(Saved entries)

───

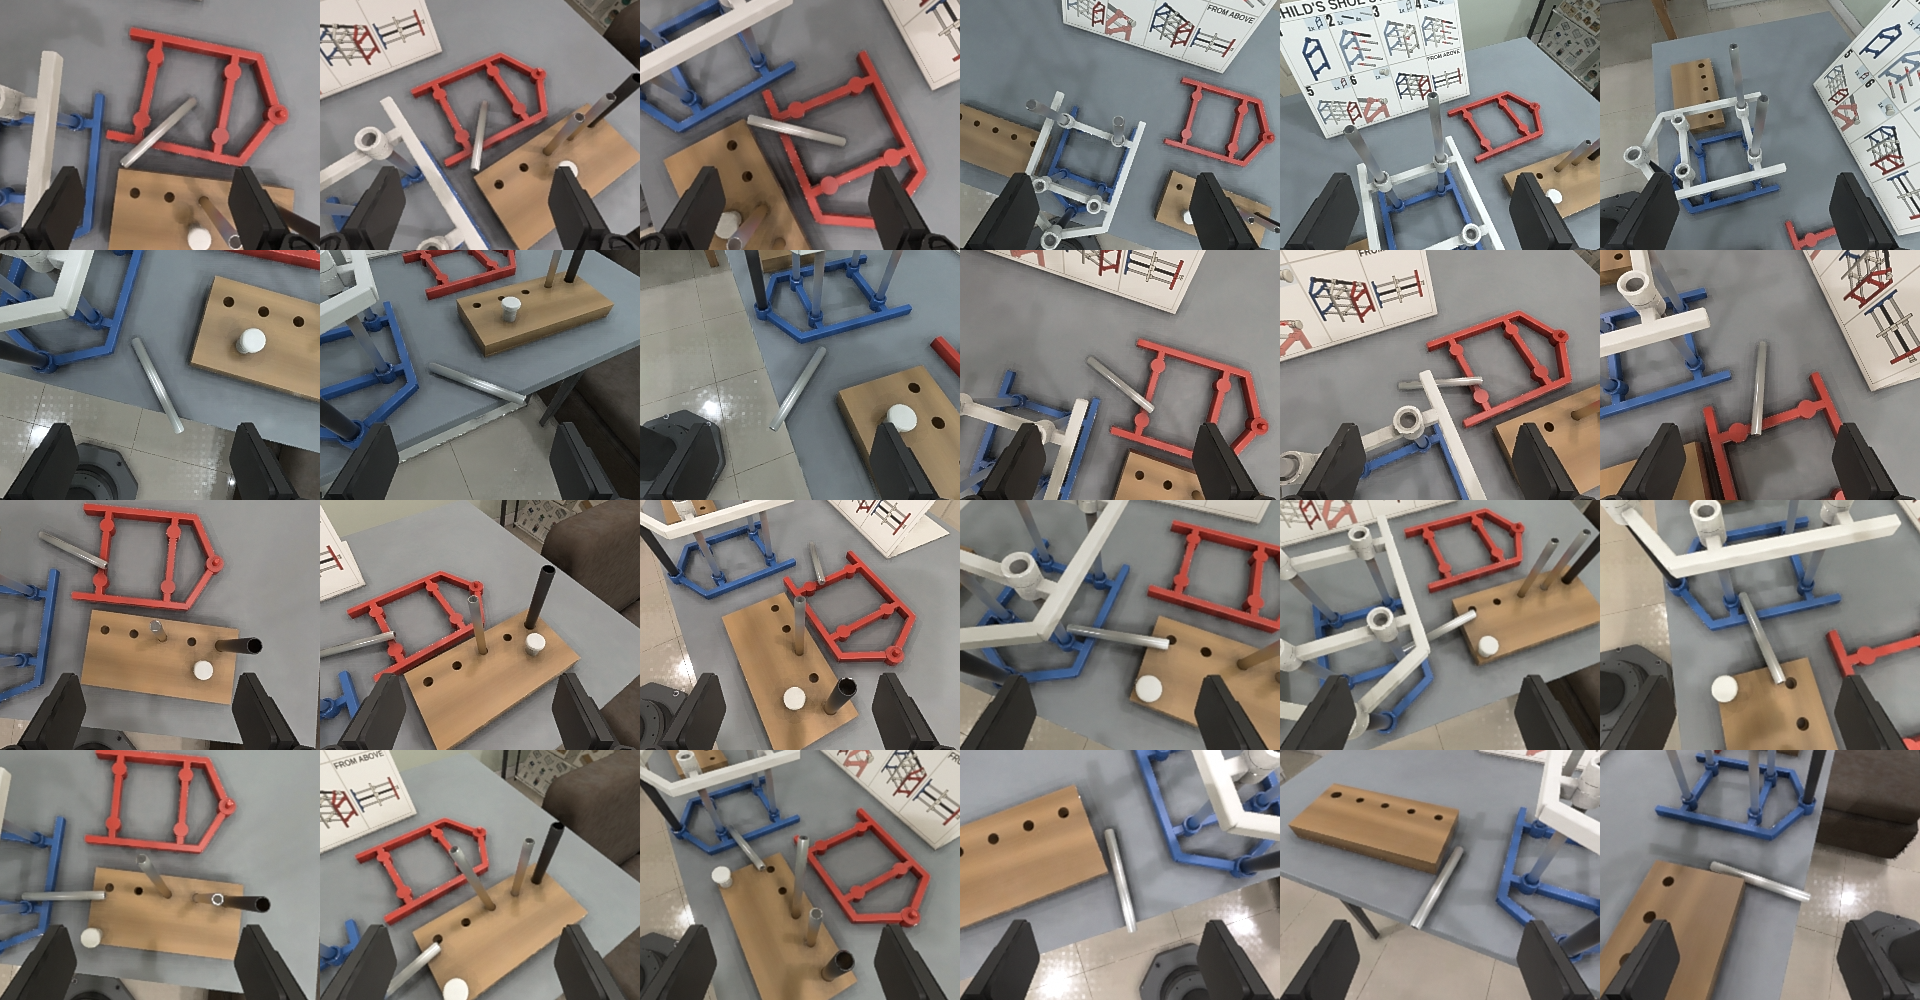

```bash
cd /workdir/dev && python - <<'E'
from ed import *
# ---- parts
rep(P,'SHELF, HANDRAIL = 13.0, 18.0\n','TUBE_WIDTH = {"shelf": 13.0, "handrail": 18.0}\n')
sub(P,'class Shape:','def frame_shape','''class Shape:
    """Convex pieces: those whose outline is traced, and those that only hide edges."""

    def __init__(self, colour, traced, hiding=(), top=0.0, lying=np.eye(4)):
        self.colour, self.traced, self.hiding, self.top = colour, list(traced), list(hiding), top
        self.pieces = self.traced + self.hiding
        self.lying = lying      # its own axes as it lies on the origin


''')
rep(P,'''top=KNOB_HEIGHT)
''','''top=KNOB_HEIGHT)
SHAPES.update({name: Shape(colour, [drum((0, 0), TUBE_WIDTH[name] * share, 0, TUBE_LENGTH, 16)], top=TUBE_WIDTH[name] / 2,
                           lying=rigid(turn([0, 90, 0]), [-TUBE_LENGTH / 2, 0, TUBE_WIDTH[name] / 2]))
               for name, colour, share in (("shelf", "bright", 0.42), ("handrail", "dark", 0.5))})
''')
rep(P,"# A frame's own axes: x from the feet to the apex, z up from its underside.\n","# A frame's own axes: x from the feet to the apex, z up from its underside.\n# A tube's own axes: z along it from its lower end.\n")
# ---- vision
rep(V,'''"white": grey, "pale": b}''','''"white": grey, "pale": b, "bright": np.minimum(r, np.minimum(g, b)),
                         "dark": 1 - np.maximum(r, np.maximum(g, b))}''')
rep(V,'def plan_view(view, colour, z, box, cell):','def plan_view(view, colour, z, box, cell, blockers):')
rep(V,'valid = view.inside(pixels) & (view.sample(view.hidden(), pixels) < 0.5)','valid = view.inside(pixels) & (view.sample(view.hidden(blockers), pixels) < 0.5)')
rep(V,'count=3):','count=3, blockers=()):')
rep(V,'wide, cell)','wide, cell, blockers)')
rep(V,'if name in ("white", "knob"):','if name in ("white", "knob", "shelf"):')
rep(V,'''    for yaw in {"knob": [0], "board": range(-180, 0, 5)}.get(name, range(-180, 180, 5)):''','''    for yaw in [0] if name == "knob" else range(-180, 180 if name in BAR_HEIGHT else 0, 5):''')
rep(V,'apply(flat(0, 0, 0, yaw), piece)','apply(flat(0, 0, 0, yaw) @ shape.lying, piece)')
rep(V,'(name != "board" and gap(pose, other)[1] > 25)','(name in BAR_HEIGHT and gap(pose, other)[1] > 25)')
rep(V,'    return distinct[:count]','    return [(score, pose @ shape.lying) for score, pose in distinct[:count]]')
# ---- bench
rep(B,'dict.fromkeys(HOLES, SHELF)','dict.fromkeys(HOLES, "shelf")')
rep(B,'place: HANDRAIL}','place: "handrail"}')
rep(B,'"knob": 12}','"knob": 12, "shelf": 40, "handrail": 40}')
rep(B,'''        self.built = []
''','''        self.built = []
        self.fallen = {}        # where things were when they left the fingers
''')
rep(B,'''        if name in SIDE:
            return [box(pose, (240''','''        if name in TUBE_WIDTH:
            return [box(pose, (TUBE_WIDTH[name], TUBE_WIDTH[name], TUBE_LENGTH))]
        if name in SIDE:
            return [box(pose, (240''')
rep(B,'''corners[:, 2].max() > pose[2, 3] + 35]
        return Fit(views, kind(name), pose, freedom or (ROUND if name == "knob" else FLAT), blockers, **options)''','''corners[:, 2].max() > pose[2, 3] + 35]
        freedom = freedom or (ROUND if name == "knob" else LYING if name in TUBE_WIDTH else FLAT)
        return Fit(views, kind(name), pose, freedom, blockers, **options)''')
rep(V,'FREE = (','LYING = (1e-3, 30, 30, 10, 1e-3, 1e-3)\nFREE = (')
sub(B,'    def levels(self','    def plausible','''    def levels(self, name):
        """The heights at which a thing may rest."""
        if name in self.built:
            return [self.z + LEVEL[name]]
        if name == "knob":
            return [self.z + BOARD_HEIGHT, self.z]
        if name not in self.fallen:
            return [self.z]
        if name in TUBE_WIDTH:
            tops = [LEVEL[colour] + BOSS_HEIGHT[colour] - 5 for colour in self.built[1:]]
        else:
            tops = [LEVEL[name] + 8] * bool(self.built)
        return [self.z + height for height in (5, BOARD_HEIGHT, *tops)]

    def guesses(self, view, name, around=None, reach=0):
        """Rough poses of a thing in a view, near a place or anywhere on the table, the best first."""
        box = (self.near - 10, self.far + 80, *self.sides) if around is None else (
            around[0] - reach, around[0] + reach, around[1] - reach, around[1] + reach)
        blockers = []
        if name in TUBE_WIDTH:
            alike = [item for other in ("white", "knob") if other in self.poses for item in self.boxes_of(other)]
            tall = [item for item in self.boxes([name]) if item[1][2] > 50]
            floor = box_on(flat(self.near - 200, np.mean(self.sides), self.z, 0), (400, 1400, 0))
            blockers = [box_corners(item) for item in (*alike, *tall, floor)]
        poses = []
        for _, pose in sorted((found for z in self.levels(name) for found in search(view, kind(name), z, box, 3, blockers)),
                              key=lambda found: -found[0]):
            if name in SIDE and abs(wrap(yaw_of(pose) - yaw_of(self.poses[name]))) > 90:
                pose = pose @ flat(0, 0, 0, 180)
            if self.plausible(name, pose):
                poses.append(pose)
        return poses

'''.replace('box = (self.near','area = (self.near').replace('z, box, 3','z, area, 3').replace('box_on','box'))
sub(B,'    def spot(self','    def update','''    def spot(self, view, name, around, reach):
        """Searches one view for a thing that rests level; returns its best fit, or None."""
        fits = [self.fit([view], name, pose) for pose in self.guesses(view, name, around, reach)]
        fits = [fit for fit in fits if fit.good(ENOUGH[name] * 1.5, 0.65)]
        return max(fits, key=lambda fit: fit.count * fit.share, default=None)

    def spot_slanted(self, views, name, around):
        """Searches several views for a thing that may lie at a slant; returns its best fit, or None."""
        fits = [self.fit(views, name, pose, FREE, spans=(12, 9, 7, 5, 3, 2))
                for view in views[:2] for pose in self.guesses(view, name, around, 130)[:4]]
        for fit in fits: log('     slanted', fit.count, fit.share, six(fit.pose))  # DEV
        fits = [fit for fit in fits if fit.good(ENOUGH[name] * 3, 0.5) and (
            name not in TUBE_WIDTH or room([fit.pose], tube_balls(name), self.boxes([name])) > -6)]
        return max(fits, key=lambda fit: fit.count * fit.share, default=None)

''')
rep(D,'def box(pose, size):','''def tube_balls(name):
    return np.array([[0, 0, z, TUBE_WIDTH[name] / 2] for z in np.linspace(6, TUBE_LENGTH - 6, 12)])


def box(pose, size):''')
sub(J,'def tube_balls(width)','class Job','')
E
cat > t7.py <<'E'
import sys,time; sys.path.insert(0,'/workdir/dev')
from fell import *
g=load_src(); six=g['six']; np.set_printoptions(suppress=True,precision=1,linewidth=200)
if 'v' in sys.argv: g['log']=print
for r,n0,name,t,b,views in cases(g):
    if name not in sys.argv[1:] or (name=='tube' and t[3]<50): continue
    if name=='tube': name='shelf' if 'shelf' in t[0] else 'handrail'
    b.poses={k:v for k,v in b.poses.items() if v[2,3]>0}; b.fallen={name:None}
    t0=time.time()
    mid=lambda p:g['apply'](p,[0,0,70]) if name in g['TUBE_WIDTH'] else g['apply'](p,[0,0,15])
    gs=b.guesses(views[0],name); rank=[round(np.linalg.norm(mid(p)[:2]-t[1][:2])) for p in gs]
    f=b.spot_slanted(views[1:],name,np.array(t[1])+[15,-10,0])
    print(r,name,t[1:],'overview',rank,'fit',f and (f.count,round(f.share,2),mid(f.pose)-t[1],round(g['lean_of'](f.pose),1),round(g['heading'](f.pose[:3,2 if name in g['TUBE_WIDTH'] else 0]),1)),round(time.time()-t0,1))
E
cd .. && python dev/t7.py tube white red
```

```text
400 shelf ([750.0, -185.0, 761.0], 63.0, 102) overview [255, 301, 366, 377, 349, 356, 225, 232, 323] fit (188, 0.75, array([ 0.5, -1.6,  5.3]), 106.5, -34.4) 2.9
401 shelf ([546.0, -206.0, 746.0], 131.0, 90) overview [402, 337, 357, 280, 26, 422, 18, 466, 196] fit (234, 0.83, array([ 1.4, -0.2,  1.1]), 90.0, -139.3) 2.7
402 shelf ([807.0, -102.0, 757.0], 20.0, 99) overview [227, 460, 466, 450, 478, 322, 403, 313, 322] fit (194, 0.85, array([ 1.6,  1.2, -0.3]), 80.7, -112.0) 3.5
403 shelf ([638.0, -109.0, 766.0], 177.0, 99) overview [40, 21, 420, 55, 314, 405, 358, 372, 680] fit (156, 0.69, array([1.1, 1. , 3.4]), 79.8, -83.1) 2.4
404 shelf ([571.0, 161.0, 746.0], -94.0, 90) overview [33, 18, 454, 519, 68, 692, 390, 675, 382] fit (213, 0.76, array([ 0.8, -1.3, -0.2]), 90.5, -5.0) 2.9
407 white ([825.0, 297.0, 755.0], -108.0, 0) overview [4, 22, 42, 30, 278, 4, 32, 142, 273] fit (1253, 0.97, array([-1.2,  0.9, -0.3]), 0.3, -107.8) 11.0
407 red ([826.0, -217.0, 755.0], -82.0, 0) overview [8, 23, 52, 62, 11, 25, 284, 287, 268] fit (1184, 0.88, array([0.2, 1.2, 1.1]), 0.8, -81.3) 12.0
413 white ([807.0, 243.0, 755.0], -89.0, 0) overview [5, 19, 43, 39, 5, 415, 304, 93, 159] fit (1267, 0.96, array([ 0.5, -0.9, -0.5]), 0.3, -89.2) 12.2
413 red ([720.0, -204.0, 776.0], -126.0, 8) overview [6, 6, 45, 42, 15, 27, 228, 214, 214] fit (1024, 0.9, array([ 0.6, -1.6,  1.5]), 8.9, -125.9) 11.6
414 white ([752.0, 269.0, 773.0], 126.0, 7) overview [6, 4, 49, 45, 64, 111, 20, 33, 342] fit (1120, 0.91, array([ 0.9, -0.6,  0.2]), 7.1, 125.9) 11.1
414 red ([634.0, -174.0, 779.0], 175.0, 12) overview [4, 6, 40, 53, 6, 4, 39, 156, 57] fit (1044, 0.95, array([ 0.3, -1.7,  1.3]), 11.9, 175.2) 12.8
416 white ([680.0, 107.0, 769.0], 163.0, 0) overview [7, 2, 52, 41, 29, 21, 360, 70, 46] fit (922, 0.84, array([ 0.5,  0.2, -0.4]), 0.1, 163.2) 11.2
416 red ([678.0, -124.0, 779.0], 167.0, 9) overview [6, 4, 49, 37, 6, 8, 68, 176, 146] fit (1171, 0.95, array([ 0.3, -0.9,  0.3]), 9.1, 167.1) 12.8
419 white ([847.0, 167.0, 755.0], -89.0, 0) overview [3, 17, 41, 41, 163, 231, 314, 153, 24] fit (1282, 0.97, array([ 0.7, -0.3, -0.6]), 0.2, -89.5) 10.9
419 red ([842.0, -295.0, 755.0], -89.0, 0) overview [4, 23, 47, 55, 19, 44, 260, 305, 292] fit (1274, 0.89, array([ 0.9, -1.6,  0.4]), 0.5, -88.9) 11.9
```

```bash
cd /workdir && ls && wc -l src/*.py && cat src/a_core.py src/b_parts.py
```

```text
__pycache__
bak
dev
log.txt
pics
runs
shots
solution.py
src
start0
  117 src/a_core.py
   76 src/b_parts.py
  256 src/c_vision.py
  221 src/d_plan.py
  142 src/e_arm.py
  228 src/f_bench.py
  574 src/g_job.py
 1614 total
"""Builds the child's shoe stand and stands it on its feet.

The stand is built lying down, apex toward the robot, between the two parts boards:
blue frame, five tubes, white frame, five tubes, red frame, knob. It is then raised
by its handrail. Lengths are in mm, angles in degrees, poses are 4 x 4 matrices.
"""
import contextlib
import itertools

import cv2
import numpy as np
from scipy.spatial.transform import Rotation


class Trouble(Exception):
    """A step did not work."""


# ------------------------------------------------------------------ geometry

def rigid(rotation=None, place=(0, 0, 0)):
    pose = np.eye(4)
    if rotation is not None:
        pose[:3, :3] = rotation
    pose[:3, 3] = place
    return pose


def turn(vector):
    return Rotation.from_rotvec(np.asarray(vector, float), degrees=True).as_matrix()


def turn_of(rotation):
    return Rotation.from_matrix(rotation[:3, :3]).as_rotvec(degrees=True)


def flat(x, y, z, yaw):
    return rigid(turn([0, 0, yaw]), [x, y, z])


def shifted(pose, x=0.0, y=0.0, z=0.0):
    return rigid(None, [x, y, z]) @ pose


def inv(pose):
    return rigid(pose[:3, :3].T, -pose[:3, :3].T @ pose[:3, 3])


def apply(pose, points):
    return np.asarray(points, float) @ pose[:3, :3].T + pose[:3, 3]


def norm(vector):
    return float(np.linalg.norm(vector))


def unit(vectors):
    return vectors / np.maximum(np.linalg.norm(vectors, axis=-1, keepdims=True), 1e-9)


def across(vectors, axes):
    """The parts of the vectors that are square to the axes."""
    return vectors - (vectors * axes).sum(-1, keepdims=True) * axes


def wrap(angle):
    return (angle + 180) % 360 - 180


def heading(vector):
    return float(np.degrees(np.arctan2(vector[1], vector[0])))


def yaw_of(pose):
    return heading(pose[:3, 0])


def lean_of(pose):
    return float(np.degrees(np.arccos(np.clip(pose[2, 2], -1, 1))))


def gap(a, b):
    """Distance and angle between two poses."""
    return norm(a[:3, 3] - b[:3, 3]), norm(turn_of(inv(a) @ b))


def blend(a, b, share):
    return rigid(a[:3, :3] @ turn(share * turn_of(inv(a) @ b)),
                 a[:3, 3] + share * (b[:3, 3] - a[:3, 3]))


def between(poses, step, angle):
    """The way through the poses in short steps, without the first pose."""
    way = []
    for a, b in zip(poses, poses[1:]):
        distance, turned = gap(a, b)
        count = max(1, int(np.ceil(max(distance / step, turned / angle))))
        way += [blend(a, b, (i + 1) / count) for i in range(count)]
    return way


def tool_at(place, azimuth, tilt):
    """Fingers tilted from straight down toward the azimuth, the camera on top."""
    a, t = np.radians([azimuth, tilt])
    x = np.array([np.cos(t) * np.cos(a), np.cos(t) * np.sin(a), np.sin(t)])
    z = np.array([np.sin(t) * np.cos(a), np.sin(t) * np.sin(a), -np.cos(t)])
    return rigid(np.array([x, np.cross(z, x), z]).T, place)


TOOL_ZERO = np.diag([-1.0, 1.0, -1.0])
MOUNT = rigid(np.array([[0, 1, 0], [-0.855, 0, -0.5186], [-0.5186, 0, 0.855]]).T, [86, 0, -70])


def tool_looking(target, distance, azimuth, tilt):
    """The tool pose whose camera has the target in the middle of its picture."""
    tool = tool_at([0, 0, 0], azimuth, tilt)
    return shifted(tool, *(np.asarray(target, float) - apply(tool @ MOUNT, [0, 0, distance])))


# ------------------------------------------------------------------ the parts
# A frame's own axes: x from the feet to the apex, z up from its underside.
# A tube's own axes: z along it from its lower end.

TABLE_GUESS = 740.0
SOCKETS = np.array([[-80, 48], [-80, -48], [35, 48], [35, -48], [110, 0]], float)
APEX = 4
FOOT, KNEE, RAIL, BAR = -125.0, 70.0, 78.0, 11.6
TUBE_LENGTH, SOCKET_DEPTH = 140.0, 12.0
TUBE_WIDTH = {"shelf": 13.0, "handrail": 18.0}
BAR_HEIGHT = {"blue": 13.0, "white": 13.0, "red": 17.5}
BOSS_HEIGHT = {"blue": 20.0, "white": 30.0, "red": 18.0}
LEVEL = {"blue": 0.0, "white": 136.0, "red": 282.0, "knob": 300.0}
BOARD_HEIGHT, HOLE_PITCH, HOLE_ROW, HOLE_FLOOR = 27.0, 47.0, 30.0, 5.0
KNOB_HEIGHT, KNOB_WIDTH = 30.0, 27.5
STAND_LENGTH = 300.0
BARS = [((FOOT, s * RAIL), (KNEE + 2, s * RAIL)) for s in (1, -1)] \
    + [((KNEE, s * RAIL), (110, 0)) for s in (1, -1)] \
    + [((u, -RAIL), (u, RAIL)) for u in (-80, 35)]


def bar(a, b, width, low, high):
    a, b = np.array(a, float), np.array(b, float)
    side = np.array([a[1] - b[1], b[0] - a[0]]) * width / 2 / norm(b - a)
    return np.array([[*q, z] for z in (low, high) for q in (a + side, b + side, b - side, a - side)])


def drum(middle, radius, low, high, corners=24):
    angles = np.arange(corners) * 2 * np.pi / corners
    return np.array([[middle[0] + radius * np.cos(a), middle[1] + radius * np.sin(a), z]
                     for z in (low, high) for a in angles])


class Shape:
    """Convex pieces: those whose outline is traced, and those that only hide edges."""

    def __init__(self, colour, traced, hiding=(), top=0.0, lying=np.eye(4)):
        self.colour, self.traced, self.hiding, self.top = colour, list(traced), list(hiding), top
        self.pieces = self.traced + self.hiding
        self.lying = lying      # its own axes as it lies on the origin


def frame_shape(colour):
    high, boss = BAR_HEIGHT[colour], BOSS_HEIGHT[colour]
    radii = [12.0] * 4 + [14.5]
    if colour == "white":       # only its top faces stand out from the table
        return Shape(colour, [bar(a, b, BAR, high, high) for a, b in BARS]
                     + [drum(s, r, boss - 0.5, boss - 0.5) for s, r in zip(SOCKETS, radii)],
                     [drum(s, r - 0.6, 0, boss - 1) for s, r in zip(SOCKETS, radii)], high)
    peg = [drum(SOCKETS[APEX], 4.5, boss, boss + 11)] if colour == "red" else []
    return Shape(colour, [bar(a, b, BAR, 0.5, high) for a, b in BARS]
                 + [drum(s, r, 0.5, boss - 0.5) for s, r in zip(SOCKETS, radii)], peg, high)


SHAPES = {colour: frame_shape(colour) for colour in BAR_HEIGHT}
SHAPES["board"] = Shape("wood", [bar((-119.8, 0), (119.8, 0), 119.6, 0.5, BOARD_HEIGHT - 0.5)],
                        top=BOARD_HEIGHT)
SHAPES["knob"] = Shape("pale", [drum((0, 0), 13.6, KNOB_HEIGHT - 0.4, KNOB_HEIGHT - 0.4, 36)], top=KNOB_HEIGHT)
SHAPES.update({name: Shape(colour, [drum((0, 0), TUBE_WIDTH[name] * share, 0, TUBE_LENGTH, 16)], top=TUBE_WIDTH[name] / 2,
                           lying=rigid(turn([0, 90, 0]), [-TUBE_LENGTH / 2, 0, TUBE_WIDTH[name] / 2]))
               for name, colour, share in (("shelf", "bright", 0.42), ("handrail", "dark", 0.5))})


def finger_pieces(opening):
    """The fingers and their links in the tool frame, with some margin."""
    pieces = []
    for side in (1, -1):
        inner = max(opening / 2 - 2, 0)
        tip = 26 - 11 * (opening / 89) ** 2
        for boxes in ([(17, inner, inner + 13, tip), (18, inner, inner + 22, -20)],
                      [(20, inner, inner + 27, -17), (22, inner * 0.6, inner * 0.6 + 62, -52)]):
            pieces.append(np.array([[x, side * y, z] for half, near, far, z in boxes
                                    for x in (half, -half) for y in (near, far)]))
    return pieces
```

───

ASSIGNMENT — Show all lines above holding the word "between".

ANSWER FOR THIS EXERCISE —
The stand is built lying down, apex toward the robot, between the two parts boards:
    """Distance and angle between two poses."""
def between(poses, step, angle):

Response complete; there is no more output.